Joanna Janowicz (b. 1985, Poznań) is a painter based in Warsaw. She completed postgraduate studies in painting at the Magdalena Abakanowicz University of the Arts in Poznań and holds a PhD in Economics.
She works primarily in oil painting. Her practice moves between intuition and awareness, with each work developing gradually through a series of decisions and changes. She is interested in the tension between presence and its trace — what remains in gesture, colour, fragment, and memory.
I have always been slightly aside.
At once close and withdrawn, present and distant.
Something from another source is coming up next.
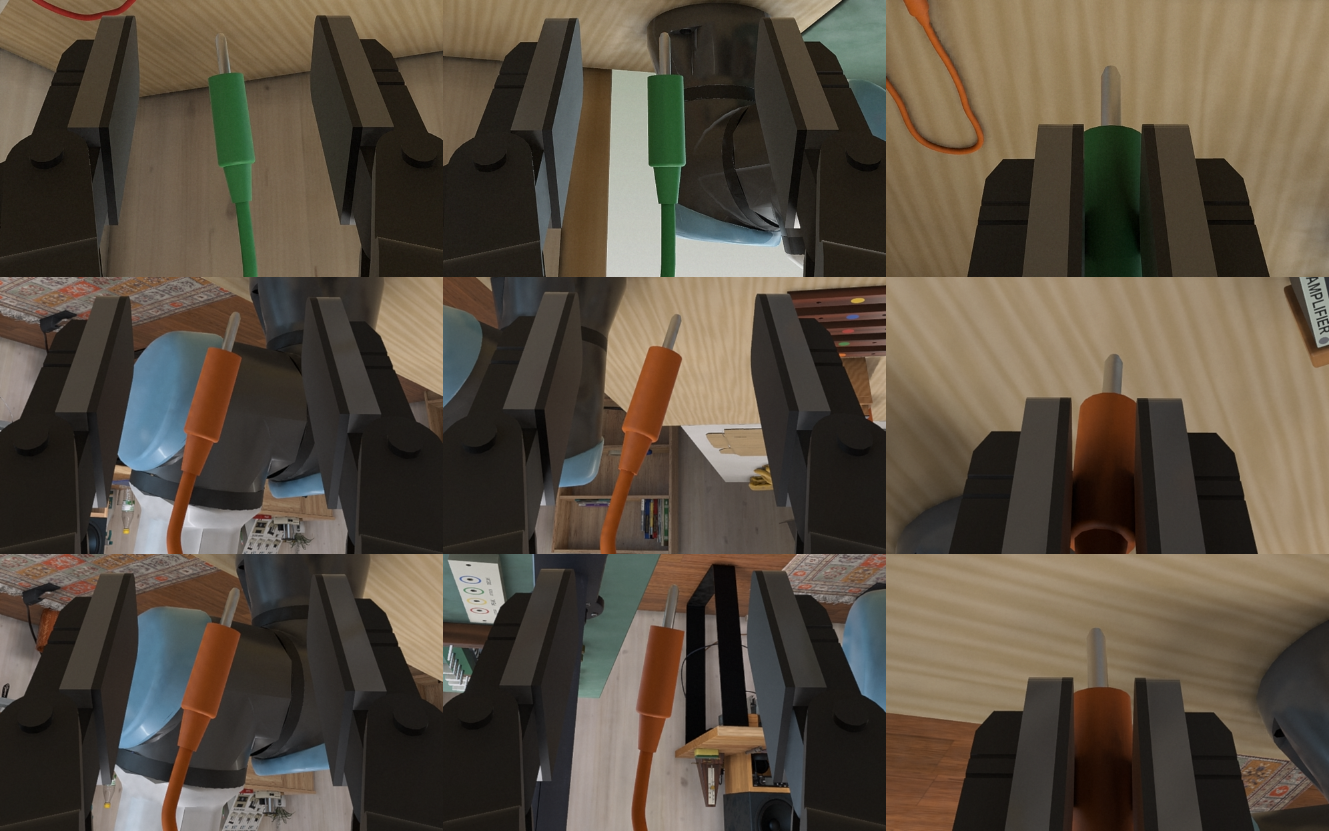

The position of an outsider and observer feels comfortable and safe. I watch people and events as if they were frames of an endless film, yet I am not indifferent to what I see and hear. Voices, dialogues, gestures — entire scenes — stay with me. At times, the ghosts of people and places feel more present than reality itself. Memory proves more durable than relationships, places, or emotions.
I need to pause, to remain in silence, and to fully register what is happening.
Painting is my way of dealing with life — of reconstructing what matters without fixing it into a clear narrative. Of holding on to what I cannot or do not want to forget.
I think of an image as a still frame: a suspended moment within a larger, unseen sequence. Something has already happened or is about to happen. The tension lies in the unknown.
I work both intuitively and consciously. I have a plan, but I remain open to what unfolds on the canvas and beyond my control.
Painting is a form of letting go — without resignation, but with care and attention.